You need a thorough change. Always focus on yourself and your goals first. I wouldn't like to see you 8 months down the line posting on Bluelight about how addicted to amphetamines you are because of your friends. Can you just tell these people that you're trying to stay clean for a while and that you think it'd be better if you didn't come to their parties... for some time? There's no reason they should get mad at you.
In my experience the people that were my party buddies were the ones dragging me down. It would always be the saaame thing with them. What do you think about going out and making new friends? Who knows how much longer the ones you have will keep partying.
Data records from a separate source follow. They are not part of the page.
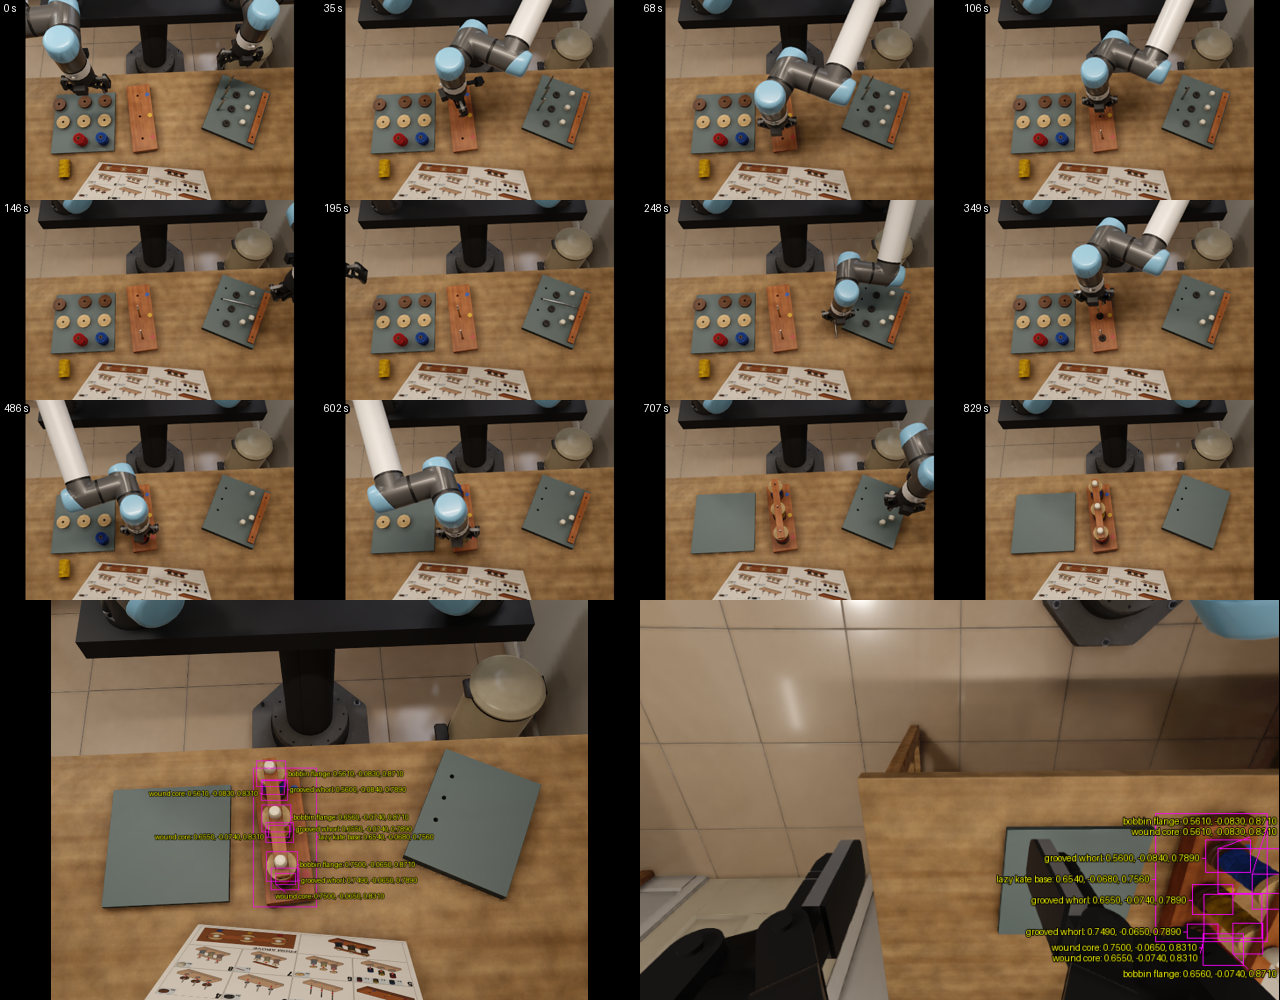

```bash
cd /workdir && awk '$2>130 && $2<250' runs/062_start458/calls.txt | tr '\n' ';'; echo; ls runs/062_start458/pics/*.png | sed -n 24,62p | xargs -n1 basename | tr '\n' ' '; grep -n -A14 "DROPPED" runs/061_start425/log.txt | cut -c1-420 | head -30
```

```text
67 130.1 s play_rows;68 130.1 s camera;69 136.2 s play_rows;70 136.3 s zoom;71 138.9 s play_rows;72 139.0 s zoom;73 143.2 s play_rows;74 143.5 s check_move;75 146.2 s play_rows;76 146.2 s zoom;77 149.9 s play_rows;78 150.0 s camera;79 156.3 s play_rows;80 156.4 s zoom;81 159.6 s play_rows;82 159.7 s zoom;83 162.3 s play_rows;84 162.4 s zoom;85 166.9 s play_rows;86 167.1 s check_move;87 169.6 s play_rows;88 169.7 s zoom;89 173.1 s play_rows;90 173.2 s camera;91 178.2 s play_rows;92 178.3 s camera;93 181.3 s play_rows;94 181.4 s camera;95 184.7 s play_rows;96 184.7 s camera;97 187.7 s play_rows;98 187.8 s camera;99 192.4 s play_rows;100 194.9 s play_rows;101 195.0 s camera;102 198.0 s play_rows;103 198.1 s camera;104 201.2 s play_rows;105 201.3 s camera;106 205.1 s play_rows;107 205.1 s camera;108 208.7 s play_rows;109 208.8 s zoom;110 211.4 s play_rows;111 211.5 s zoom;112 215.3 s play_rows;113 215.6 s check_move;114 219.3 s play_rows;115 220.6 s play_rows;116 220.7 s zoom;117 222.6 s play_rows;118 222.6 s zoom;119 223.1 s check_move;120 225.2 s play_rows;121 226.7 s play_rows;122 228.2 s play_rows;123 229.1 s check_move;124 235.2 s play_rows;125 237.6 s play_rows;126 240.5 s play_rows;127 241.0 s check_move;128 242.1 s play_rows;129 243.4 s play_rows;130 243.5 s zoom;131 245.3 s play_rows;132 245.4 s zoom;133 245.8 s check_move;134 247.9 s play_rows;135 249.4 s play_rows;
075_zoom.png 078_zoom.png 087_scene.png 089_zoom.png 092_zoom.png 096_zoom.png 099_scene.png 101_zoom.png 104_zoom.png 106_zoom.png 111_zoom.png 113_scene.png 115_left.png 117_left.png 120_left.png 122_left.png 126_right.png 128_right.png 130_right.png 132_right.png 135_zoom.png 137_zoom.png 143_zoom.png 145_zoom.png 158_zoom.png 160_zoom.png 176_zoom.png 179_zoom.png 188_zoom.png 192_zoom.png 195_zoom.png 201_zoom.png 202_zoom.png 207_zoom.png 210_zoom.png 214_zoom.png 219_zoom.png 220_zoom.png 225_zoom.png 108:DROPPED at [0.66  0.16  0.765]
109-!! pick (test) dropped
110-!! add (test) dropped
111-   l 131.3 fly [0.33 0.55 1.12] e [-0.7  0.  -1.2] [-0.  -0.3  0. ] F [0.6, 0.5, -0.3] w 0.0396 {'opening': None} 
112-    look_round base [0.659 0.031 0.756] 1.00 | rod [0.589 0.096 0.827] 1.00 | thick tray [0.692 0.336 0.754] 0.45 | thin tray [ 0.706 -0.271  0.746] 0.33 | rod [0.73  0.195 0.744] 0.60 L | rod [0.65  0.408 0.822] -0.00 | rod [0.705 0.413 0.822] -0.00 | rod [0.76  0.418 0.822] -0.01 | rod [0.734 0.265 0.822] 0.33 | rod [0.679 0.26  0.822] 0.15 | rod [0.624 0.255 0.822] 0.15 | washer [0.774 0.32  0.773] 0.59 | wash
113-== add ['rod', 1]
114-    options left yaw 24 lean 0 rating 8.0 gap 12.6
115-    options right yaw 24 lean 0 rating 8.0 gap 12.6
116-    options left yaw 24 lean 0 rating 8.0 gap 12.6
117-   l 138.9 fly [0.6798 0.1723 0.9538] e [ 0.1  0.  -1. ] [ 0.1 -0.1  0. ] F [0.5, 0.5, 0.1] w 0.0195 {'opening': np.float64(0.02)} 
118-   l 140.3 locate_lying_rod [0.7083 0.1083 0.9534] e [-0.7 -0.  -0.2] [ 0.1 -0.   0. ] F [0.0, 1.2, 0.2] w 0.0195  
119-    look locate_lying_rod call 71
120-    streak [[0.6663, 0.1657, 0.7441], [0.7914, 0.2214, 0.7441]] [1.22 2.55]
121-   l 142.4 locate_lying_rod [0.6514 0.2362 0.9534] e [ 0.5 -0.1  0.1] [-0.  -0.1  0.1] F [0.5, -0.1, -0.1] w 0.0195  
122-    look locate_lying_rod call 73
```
Maybe cut out the parties alone, but still hang out with these doing other (daily activity) things. Try to be less shy. Pleeeeeeeez! ;)
 
More good posts and food for thought cheers guys/girls. Reinforces what I've been thinking for a while.

I feel like making gradual changes will be the easiest and so I plan to first cut out on the drugs maybe one by one and also to tell my mates that I'm doing so and not to offer me anything and instead actively discourage me. Thinking about new hobbies and potential ways to meet people as a distraction from the party crowd too. I already play football and have added a new team to my weekly schedule so will get a run out twice a week which is nice as I love sports. Also want to make an effort to be a more down to earth and outwardly friendly person as I really do have a love and energy for people within that gets masked by shyness. If theres one thing drugs taught me it is this. Maybe that will go some way to lift the underlying depression and address the problems I've been running from.

May post again with hopefully a positive update a few months down the line.
 
I stopped using drugs before all my friends did (this was back in the 70's) and we really did nothing without being high so it was a huge change. At first it made people uncomfortable but I sort of took on the role of trip-sitter and that made things easier for all of us. Eventually more people stopped and a couple told me that they appreciated seeing me take the first plunge. For years I have been the odd person out because I don't drink, didn't smoke weed or do any other drugs in communities where most did (except when I was parenting my kids when they were young and then I was the odd one out because I supported people's right to choose to do drugs). If you get comfortable in your own skin, this and everything else that sets you apart from your social milieu will cease to matter. I realize that is no easy task but in a way it is an adventure. Getting to know and appreciate yourself, flaws and all, is a process, not a choice (though choice has to be at the beginning). I guess the one thing that I would regret in my life is if, at the end of it, I had never made peace with my own self.